A Comparative Study of Seismic Characteristics Between Distributed Acoustic Sensing (DAS) and Geophones
In recent years, distributed acoustic sensing (DAS) has developed rapidly for characterization of geophysical properties. In comparison to conventional geophones, DAS utilizes fiber optic cables, relying on the phase-sensitive detection of backscattered light to measure strain changes caused by seismic waves, offering continuous and distributed coverage. In contrast, geophones are mechanical sensors that convert ground motion into electrical signals through the movement of a mass within a magnetic field. However, both technologies were used in similar application. In this paper, the use of DAS technology and conventional geophone was investigated and compared by using sledgehammer as active source. A linear fiber optic segment was placed alongside the conventional geophones in a designated testing location, and shot points taken at various distances are investigated. Data collected by seismic DAS and conventional geophones were analyzed based on their amplitudes and frequencies to measure their sensitivity. According to preliminary research, DAS has the potential to provide higher spatial resolution due to its continuous sensing capability along the optical fiber. Furthermore, DAS may reveal wave propagation characteristics similar to that of conventional geophones. This technology’s potential applications include the rapid deployment of active and/or passive arrays for near-surface geophysical characterization at various scales.

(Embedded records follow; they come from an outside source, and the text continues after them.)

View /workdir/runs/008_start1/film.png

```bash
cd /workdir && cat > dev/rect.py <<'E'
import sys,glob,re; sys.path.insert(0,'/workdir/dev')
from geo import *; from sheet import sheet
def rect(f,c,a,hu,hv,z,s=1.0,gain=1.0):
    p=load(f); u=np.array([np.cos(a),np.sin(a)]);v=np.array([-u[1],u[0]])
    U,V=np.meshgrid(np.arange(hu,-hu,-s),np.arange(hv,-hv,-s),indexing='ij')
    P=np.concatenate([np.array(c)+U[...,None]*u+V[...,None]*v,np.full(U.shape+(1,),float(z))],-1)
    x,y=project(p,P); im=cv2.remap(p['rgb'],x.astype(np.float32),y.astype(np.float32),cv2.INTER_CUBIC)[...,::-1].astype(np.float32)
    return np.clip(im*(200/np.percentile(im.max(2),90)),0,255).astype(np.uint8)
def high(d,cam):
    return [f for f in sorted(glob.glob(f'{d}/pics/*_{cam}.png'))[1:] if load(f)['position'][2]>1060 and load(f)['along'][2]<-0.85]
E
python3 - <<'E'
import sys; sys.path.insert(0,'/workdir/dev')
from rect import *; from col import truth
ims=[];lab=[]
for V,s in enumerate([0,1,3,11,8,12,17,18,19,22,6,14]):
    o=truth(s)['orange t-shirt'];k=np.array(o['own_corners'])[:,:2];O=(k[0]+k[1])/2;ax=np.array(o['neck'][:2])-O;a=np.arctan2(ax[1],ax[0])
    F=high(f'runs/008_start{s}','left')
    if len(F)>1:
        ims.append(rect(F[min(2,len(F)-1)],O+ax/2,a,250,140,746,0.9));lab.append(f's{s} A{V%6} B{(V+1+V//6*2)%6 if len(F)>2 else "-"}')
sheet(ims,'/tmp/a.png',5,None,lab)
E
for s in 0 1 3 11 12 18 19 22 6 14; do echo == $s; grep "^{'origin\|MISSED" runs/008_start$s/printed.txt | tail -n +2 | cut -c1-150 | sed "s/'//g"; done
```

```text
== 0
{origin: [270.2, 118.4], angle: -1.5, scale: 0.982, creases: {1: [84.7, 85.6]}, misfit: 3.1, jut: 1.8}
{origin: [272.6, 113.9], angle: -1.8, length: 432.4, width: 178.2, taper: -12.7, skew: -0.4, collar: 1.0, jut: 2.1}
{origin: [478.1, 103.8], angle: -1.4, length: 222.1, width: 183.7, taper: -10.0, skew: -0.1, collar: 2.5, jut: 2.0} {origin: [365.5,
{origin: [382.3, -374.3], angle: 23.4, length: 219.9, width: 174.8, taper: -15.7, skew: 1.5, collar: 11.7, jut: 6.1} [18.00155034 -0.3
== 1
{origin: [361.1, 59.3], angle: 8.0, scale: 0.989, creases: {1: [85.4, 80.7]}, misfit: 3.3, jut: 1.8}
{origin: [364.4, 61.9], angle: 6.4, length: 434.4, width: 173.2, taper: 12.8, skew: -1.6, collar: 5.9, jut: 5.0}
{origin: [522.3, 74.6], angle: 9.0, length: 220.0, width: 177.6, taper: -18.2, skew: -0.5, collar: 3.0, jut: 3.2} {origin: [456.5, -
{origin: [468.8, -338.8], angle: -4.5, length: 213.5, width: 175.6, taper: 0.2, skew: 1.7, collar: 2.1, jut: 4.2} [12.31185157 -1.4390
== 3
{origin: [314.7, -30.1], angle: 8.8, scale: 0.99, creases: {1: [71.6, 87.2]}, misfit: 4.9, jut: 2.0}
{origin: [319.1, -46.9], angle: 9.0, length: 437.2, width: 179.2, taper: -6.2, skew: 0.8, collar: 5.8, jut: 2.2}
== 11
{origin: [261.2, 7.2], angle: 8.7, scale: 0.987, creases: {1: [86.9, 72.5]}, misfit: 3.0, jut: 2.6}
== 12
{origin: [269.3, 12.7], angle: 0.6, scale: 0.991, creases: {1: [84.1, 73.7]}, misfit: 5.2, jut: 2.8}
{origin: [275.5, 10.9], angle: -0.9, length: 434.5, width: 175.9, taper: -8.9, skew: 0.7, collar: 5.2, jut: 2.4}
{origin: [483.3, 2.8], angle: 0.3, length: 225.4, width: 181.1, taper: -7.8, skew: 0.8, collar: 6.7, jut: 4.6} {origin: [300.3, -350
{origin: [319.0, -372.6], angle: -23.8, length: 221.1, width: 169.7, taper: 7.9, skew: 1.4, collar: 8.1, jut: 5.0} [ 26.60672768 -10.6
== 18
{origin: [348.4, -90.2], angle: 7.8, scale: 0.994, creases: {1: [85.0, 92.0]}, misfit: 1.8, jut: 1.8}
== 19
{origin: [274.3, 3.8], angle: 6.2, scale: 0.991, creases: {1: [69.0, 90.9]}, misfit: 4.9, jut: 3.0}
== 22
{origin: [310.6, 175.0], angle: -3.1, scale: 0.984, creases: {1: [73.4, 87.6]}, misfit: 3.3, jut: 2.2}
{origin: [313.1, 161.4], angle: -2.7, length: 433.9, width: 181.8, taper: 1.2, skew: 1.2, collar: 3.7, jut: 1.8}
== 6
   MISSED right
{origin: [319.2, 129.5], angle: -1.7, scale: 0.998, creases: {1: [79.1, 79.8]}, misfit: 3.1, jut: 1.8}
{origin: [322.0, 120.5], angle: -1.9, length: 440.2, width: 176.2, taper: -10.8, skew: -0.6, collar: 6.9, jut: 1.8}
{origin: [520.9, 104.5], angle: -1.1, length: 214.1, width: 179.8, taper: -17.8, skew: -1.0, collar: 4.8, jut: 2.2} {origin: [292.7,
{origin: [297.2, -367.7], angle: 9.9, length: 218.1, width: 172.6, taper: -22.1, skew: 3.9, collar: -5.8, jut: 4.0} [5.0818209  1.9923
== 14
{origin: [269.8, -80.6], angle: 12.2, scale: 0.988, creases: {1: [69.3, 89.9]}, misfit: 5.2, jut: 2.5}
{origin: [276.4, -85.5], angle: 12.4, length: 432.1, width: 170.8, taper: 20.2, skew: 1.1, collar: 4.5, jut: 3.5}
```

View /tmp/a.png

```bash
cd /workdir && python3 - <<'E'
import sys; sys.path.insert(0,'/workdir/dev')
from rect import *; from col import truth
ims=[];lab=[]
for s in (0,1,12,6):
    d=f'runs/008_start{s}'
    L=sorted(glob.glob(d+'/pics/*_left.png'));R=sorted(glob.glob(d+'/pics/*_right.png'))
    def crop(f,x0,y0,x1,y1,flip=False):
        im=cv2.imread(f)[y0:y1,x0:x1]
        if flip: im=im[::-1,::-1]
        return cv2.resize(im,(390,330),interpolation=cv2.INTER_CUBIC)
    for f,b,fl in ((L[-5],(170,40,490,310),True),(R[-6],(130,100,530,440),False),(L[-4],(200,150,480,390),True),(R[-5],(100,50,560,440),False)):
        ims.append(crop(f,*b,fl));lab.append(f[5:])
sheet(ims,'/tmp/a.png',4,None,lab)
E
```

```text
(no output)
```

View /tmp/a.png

A Comparative Study of Seismic Characteristics Between Distributed Acoustic Sensing (DAS) and Geophones
Lecture Notes in Civil Engineering
Nia, Elham Maghsoudi (editor) / Awang, Mokhtar (editor) / Chandran, Satishvaran Ragu (author) / Mohamad, Hisham (author) / Nasir, Muhammad Yusoff Mohd (author) / Ghazali, Muhammad Farid (author) / Abdullah, Muhammad Aizzuddin (author) / Epin, Vorathin (author)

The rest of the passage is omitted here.